'A Moral Crisis': Rev. William Barber on Why Congress Must Pass $3.5 Trillion Bill

Democracy Now!

Activists continue to call on Democratic leaders to pass the $3.5 trillion Build Back Better Act, which expands the social safety net and includes measures to address the climate crisis. Progressives remain resolute in their opposition to passing a bipartisan $1 trillion infrastructure bill unless it is paired with the larger package. The Build Back Better Act represents “economic investment in the lives of poor and low-wealth people in this country,” says Reverend William Barber, co-chair of the Poor People’s Campaign. “The question here is not 'What will it cost if we do this?' What will it cost if we don’t do this?”

AMY GOODMAN: This is Democracy Now!, democracynow.org, The War and Peace Report. I’m Amy Goodman.

Democratic leaders are struggling to pass two major pieces of legislation: a $1 trillion infrastructure bill and the Build Back Better Act, a $3.5 trillion, 10-year package that would expand the social safety net and combat the climate emergency. On Wednesday, House Speaker Nancy Pelosi and Senate Majority Leader Chuck Schumer huddled with President Biden in the Oval Office, as fractures within the Democratic Party threatened to derail Biden’s legislative agenda. Progressive New York Congressmember Alexandria Ocasio-Cortez spoke about the divisions on MSNBC’s Rachel Maddow Show last night.

REP. ALEXANDRIA OCASIO-CORTEZ: We have two bills at present: one which covers — which underfunds most priorities across the board, so there are very few priorities that even get the full funding that they even need, and then there is the larger, what is known as the budget bill, reconciliation bill. That has the stuff that you’re going to feel in your everyday life: universal pre-K; we’re talking about college, you know, community colleges; we’re talking about expansion of Medicare, and we’re debating including vision and dental in Medicare, conversations about lowering the age of it; robust climate action, renewable energy. All of that stuff that you’re going to feel in your everyday life is in what is known as the Build Back Better Act, aka the reconciliation bill.

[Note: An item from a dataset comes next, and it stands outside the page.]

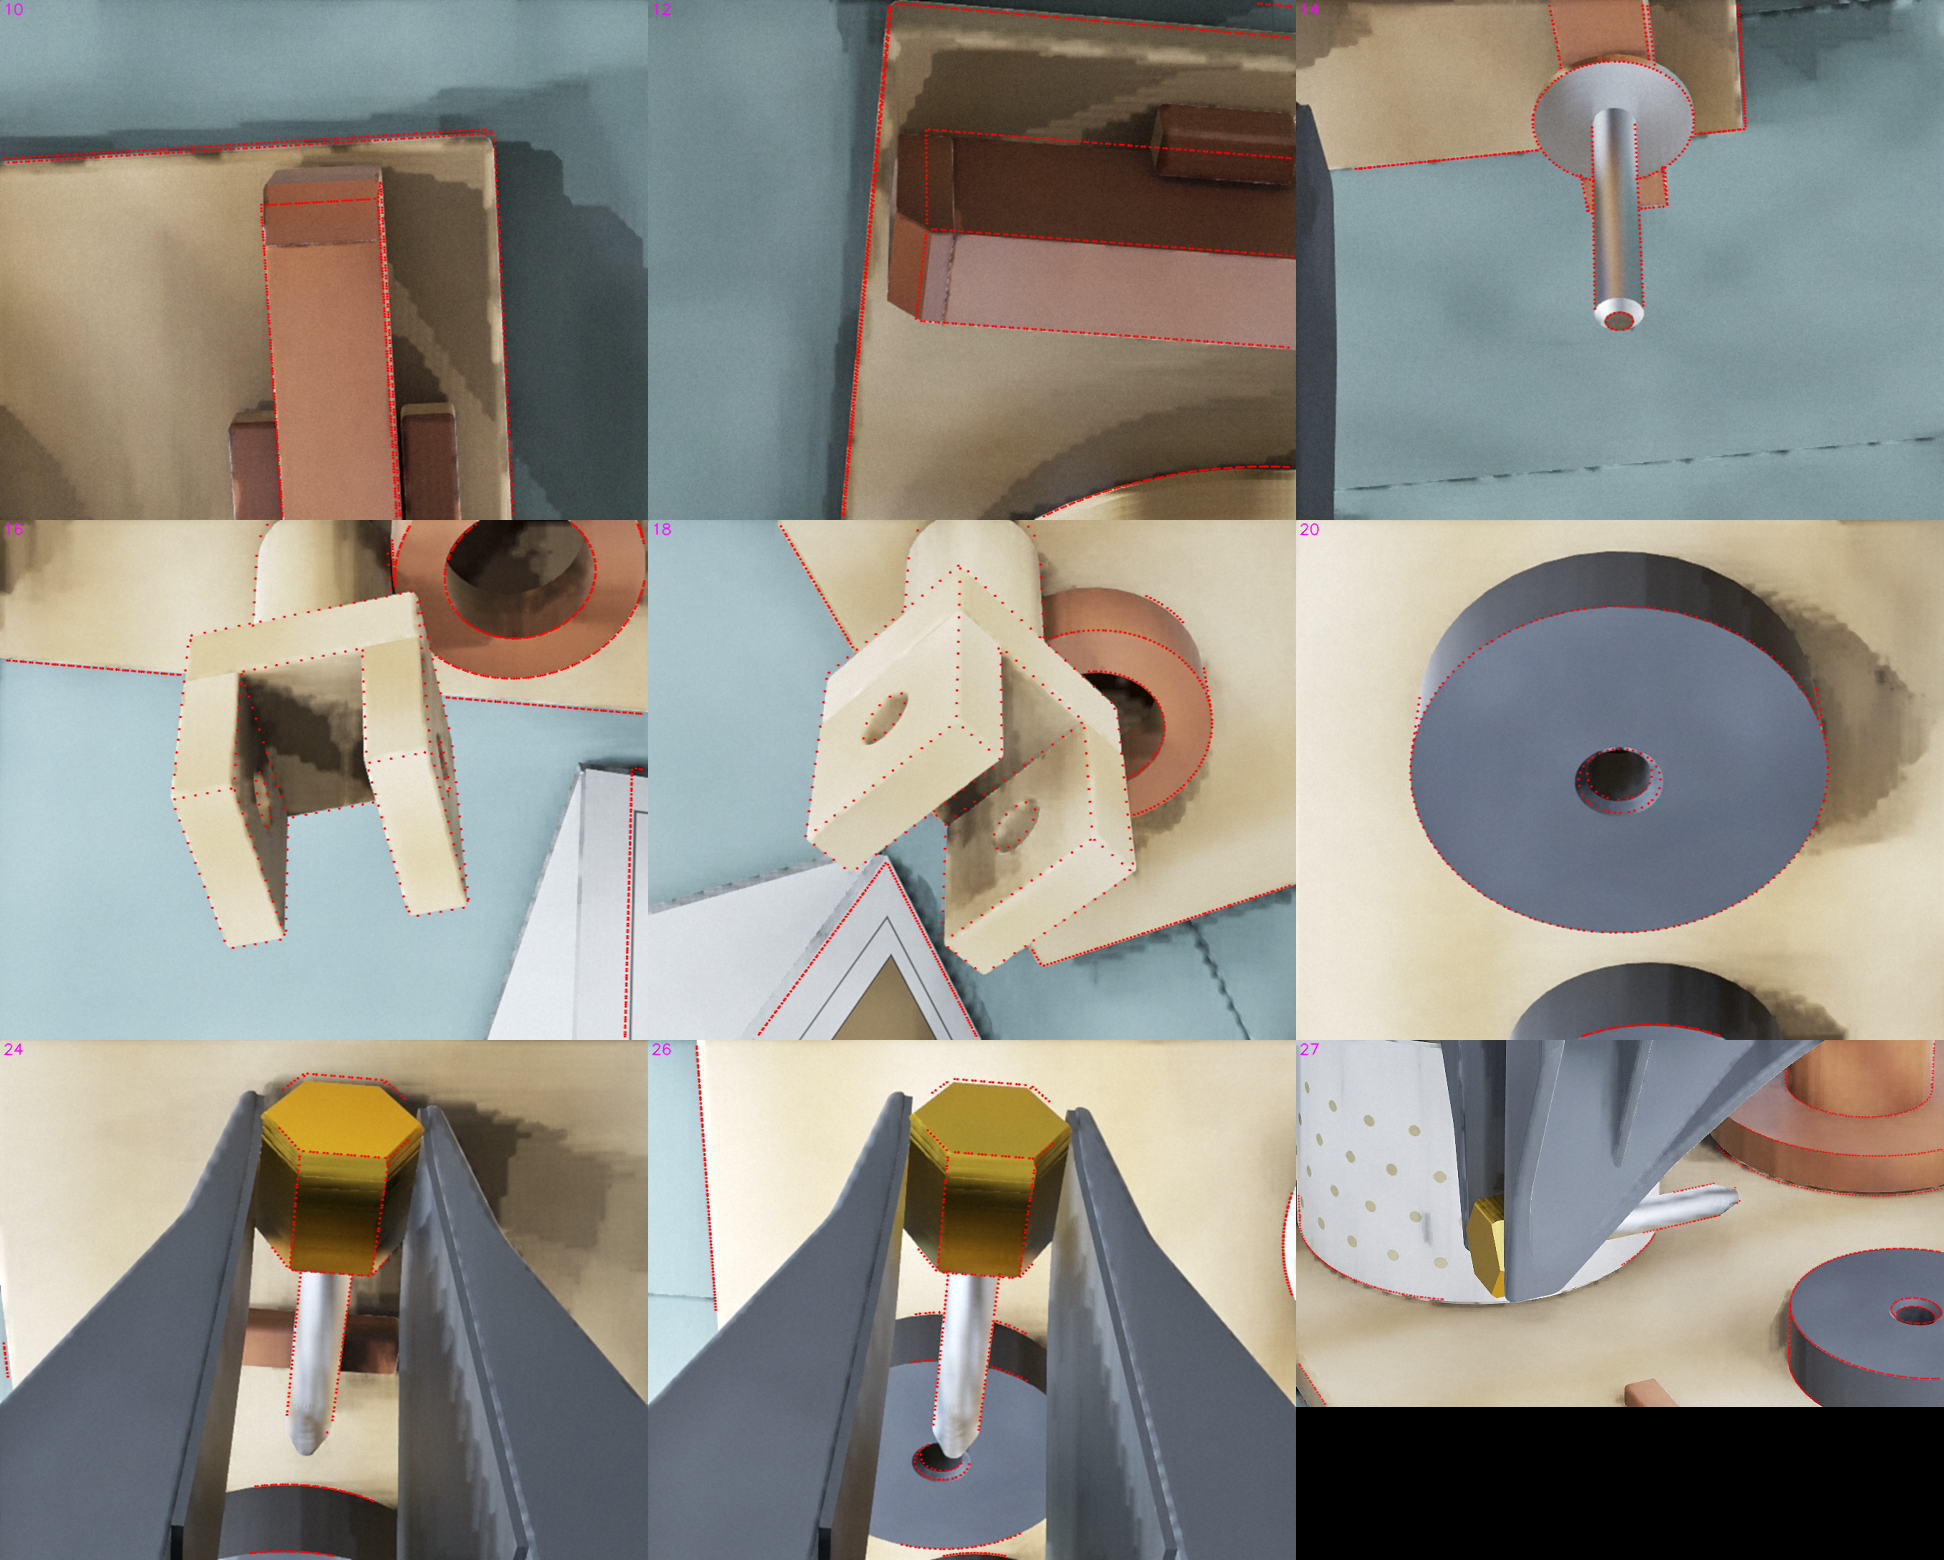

Now, when we were discussing the scope of this bill way earlier in the year, this was the original infrastructure bill. And we have a vast majority of Democrats, about 96%, that are in agreement of the entire agenda. Now a very small handful of Democrats, about 4% of the party, are trying to essentially split these two priorities up, you know, and I personally don’t think it’s an accident that the ones that a lot of lobbyists love are in the much smaller, underfunded bill, that don’t make prescription drugs easier to buy and more affordable, etc. And what they want to do is split them apart, force a vote on the first one, and because we have such narrow margins in the Senate and the House, you know, the read that we have is that they’ll just dump the second one, leave the other one out to dry and just never actually vote on it.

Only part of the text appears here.